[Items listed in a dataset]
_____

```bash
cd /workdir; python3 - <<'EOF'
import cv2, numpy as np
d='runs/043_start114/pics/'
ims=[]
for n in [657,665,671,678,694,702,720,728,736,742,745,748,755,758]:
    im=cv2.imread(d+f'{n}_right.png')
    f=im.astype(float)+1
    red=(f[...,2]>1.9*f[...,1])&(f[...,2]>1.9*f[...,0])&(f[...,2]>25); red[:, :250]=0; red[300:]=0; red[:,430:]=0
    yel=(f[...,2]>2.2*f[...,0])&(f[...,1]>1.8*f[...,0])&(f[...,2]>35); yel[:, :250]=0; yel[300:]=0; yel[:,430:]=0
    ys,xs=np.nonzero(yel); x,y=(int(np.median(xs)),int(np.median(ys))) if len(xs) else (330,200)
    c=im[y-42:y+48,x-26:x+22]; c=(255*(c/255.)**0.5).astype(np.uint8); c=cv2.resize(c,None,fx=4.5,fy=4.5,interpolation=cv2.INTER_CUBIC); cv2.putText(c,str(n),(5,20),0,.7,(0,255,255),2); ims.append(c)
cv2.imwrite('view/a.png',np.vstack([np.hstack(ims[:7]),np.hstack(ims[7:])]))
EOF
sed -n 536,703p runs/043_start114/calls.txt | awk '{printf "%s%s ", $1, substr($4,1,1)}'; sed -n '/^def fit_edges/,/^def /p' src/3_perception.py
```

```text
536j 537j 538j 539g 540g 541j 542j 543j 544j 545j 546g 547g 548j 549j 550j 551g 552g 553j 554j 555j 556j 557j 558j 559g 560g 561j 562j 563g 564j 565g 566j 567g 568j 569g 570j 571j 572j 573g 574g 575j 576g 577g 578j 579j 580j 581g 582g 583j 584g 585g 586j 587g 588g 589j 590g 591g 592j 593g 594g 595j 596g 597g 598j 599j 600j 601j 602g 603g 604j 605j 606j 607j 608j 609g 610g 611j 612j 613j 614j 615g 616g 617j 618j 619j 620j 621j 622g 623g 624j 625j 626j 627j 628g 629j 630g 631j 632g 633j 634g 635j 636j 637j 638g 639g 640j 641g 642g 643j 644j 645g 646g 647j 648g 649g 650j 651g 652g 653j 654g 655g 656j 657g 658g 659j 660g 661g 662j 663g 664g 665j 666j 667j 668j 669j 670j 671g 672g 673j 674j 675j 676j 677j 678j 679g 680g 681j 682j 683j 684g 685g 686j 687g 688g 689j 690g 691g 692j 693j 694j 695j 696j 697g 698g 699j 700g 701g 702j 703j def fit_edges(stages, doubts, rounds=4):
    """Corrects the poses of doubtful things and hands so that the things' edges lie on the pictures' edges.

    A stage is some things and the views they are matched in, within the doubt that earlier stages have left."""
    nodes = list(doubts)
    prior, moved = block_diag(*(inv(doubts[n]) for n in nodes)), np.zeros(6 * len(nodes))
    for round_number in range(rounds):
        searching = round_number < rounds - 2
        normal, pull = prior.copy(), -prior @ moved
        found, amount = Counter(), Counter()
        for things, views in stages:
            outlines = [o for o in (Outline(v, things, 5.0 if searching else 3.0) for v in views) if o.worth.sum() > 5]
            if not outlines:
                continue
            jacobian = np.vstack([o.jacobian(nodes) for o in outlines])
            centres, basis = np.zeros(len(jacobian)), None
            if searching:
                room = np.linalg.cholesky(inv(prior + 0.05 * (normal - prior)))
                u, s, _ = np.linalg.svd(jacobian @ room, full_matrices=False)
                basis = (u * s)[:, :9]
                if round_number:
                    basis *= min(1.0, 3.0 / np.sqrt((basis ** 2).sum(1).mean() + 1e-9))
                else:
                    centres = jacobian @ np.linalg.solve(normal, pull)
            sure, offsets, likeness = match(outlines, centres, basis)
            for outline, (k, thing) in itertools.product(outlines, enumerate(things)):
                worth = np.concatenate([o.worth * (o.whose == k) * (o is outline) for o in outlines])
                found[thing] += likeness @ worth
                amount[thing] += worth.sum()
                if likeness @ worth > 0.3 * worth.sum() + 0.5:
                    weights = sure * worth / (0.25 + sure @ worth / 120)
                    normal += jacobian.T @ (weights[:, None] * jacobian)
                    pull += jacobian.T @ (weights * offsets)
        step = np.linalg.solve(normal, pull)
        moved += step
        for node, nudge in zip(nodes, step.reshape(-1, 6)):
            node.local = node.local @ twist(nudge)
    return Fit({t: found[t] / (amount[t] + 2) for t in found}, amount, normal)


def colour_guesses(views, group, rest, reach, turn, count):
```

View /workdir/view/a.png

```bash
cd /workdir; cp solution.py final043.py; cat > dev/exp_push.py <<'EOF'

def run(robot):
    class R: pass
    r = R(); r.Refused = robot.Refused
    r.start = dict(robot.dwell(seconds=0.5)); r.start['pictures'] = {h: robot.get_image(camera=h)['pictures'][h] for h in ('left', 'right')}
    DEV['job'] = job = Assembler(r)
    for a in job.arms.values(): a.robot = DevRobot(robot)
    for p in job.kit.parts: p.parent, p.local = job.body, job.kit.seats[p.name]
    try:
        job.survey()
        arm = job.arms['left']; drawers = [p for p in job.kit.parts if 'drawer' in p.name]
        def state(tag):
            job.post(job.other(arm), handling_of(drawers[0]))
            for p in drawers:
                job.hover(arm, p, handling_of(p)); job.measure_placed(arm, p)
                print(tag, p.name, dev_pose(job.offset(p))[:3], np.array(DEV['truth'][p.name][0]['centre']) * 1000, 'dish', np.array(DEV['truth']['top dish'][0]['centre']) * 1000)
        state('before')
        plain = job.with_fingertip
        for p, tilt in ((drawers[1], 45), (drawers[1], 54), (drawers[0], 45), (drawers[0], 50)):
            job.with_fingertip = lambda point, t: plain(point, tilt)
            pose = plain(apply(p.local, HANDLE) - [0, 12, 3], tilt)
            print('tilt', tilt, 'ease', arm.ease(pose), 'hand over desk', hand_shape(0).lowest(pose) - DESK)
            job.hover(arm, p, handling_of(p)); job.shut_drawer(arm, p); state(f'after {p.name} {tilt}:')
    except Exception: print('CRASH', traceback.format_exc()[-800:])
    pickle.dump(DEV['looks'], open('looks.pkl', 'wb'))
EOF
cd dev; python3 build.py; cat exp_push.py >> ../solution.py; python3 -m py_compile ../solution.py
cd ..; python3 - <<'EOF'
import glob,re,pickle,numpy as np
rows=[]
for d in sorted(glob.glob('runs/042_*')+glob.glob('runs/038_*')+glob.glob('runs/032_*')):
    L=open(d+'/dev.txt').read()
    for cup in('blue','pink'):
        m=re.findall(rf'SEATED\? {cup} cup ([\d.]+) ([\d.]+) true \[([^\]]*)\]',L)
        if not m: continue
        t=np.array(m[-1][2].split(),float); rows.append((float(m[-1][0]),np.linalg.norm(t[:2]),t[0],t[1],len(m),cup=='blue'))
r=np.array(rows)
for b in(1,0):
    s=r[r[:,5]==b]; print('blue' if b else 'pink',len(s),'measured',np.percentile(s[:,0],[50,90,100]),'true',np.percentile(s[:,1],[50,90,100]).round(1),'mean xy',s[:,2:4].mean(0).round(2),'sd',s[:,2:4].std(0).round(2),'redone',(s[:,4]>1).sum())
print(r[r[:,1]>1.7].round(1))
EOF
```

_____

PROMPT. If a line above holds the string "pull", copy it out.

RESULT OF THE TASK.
        normal, pull = prior.copy(), -prior @ moved
                    centres = jacobian @ np.linalg.solve(normal, pull)
                    pull += jacobian.T @ (weights * offsets)
        step = np.linalg.solve(normal, pull)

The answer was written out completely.